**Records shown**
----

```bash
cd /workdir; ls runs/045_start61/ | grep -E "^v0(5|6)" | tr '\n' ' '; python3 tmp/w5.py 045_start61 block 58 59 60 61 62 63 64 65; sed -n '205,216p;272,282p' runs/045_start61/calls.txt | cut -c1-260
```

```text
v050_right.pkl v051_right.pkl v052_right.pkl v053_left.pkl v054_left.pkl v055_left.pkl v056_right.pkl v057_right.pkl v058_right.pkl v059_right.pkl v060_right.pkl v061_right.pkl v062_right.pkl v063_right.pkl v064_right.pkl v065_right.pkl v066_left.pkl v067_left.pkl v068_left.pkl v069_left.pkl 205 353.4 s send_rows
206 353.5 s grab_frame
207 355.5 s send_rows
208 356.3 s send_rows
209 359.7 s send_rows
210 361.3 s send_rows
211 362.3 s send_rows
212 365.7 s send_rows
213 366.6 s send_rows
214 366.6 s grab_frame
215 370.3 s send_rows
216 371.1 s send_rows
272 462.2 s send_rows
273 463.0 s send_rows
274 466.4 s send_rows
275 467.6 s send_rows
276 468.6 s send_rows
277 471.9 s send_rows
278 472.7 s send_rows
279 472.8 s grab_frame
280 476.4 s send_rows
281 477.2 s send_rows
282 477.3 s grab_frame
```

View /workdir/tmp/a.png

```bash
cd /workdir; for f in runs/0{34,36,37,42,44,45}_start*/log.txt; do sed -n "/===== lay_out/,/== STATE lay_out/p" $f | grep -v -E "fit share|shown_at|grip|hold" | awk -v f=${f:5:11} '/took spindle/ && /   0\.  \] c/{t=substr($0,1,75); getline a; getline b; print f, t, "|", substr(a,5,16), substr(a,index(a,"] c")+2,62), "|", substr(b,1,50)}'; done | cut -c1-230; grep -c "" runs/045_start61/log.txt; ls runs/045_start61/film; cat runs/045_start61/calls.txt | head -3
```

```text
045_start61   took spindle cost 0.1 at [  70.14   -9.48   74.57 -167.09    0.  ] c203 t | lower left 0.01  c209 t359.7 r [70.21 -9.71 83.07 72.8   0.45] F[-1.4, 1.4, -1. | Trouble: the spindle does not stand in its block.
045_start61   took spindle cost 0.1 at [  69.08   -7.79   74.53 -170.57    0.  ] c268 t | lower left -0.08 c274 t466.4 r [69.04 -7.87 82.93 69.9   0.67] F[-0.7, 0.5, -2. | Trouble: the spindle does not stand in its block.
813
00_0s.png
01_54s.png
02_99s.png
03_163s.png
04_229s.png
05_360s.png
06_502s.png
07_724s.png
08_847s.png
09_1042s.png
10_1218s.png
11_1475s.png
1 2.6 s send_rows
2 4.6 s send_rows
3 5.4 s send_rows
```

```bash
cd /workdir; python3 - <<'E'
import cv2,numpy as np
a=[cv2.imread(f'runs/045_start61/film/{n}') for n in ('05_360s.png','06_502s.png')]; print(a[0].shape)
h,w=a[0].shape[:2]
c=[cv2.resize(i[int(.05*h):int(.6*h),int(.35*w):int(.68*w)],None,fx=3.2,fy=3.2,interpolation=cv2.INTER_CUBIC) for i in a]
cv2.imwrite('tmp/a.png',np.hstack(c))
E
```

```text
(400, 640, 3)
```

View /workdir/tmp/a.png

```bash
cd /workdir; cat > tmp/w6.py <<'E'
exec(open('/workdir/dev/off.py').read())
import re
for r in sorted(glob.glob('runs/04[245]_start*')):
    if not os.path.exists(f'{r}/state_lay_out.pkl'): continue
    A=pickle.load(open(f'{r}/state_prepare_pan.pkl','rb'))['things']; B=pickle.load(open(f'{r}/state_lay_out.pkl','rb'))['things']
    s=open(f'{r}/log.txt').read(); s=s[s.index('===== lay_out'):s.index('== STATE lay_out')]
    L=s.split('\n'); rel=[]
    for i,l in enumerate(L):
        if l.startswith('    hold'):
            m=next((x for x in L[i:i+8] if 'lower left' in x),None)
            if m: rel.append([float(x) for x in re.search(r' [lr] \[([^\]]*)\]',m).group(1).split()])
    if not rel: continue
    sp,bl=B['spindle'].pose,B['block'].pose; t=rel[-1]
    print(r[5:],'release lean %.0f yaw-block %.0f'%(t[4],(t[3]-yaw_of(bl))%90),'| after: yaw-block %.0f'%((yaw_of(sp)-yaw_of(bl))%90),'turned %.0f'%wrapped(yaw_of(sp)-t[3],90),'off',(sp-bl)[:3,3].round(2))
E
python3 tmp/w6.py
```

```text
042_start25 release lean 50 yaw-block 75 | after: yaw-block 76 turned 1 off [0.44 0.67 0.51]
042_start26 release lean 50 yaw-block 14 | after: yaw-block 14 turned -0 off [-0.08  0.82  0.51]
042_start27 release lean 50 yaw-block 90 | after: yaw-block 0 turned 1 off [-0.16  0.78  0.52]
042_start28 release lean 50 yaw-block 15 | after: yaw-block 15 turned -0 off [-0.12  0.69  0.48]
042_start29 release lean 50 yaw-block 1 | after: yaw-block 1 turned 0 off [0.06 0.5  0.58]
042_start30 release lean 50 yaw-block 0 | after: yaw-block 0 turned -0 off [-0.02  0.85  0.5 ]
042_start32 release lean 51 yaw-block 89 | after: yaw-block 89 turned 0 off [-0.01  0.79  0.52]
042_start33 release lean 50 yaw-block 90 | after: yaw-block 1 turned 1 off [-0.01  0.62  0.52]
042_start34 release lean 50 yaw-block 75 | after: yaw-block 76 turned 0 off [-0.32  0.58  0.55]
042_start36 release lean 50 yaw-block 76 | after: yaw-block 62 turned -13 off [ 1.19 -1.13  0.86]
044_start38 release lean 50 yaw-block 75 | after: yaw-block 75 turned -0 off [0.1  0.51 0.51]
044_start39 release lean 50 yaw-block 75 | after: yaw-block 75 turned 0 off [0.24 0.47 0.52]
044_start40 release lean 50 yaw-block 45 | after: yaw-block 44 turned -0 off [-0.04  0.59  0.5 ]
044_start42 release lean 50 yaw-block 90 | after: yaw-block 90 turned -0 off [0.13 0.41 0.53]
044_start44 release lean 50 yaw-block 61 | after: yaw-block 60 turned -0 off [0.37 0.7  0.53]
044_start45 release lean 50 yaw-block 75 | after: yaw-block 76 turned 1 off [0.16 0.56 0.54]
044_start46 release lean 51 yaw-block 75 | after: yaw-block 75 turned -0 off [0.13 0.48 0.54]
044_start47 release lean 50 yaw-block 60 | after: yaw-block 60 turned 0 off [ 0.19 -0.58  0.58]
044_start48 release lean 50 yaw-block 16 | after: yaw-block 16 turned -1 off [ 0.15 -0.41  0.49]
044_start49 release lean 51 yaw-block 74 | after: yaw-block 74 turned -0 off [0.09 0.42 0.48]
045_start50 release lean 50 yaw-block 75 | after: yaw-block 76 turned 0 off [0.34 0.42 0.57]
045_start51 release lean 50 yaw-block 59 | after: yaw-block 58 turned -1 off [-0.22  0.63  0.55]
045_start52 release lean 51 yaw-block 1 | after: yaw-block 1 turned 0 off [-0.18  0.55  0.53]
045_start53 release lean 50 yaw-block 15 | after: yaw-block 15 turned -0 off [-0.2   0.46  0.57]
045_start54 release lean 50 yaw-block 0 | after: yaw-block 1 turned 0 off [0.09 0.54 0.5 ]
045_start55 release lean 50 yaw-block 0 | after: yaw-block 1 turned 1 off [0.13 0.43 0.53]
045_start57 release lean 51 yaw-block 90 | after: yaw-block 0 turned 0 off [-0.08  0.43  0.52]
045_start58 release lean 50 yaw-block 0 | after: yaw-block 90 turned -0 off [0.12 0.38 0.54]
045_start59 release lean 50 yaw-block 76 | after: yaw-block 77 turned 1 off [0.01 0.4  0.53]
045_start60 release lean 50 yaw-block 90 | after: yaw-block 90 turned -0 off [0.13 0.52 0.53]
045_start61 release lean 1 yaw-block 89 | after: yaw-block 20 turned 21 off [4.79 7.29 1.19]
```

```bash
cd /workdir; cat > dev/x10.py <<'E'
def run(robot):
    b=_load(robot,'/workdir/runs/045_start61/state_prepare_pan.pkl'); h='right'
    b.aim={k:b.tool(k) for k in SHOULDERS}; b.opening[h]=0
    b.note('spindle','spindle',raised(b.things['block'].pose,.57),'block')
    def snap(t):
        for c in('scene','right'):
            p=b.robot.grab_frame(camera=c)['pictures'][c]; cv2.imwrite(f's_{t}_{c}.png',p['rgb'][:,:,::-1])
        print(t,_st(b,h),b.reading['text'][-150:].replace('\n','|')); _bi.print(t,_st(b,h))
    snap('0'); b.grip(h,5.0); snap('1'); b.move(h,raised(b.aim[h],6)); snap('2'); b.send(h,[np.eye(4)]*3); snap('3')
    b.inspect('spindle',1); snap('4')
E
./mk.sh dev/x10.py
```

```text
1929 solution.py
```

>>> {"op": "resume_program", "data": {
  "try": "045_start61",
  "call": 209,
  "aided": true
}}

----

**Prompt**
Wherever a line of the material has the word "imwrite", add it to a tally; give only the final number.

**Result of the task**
2